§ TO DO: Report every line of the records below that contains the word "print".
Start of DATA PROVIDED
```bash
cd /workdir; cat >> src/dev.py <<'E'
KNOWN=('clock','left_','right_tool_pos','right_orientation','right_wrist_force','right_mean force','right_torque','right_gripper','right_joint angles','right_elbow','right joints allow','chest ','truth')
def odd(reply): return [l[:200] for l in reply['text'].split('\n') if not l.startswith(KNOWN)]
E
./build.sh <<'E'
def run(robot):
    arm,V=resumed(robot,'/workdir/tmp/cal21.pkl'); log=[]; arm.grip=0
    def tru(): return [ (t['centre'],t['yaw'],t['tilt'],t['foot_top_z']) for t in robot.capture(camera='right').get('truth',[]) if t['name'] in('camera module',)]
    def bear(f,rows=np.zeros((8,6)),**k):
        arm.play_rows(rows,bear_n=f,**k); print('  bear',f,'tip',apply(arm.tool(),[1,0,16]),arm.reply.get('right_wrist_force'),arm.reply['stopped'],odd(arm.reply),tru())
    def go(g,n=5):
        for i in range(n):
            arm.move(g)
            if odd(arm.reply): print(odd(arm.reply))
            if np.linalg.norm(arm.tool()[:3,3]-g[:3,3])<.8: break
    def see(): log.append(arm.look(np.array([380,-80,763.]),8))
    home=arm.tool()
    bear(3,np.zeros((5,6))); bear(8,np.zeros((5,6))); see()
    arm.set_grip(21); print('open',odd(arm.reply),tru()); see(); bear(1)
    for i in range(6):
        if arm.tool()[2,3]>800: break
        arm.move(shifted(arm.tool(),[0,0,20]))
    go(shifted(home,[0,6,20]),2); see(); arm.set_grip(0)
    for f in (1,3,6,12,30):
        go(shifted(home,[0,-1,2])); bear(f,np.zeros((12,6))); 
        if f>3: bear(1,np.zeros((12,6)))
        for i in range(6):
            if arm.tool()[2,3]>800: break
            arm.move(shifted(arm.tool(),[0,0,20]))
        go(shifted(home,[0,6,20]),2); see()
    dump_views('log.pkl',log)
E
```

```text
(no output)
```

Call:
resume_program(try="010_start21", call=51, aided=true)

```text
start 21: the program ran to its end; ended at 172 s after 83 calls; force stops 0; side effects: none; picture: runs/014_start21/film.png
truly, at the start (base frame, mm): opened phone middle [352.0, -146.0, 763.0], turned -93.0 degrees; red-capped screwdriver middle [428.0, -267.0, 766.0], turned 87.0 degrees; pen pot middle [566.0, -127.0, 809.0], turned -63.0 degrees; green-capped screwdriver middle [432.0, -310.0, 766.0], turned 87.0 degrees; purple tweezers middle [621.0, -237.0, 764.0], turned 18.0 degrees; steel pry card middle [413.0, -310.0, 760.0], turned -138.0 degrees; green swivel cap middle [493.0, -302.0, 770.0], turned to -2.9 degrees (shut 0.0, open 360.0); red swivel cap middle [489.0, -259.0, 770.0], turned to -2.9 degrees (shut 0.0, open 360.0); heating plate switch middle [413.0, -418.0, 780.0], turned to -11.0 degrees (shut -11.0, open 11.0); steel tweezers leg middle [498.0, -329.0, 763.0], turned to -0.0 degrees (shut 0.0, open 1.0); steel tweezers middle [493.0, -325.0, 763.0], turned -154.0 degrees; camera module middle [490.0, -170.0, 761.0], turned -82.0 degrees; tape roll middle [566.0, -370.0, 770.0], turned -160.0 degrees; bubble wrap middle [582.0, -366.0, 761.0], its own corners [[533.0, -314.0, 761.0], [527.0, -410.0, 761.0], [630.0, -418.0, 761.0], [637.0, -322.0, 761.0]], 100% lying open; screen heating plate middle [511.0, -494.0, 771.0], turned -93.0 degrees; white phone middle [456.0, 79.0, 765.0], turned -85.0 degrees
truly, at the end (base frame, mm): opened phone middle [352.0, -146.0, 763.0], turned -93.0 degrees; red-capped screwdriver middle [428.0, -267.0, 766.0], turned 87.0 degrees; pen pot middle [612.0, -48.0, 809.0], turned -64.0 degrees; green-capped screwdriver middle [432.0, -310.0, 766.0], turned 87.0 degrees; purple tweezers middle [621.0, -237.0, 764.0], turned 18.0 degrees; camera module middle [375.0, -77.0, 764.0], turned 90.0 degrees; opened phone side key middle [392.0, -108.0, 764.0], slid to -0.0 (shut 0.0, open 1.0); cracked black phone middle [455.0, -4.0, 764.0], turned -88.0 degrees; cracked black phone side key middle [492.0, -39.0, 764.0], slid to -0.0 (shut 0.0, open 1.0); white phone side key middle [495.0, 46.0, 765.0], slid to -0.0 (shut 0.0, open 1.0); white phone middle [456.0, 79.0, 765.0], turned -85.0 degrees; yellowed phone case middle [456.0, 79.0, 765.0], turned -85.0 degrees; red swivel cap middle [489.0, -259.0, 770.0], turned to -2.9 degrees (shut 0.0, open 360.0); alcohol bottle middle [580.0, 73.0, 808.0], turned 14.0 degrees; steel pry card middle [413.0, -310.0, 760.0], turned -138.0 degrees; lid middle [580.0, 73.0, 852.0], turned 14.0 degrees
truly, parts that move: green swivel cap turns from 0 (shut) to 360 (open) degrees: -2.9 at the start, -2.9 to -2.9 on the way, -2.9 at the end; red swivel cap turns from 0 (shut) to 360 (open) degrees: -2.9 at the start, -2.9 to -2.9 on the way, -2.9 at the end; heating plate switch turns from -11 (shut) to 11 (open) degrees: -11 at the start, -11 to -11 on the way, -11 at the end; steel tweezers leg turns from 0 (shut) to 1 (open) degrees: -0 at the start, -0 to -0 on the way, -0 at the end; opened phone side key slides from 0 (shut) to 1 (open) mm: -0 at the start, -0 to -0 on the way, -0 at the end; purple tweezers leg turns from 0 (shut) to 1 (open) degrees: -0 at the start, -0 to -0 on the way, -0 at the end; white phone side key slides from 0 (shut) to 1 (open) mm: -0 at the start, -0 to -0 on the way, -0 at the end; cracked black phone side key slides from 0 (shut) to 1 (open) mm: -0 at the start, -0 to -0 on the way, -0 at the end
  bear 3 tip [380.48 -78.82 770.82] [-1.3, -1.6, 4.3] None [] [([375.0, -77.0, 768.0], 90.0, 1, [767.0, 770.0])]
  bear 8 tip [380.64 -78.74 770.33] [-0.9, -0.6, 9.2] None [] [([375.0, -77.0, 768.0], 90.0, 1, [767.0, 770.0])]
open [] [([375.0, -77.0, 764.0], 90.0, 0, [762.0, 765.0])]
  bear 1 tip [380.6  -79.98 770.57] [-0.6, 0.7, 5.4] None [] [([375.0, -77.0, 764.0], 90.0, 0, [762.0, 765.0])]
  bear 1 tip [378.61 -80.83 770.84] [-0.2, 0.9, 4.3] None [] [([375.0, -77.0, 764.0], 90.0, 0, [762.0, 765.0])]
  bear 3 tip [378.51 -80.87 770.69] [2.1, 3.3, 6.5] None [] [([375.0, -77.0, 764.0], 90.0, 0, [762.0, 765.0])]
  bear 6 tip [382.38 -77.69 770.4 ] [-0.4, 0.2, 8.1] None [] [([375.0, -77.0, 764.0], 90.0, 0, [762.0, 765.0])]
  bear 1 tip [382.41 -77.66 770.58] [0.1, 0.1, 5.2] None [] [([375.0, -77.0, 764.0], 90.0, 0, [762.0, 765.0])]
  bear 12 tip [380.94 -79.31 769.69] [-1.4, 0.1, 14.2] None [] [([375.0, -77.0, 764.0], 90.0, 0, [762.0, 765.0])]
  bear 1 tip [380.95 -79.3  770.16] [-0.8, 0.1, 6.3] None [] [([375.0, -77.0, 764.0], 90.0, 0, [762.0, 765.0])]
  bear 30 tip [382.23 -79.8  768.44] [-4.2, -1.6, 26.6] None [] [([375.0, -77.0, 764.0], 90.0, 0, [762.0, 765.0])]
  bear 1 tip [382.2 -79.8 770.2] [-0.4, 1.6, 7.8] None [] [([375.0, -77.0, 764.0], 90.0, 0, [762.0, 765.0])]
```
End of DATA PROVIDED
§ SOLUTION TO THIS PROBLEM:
        arm.play_rows(rows,bear_n=f,**k); print('  bear',f,'tip',apply(arm.tool(),[1,0,16]),arm.reply.get('right_wrist_force'),arm.reply['stopped'],odd(arm.reply),tru())
            if odd(arm.reply): print(odd(arm.reply))
    arm.set_grip(21); print('open',odd(arm.reply),tru()); see(); bear(1)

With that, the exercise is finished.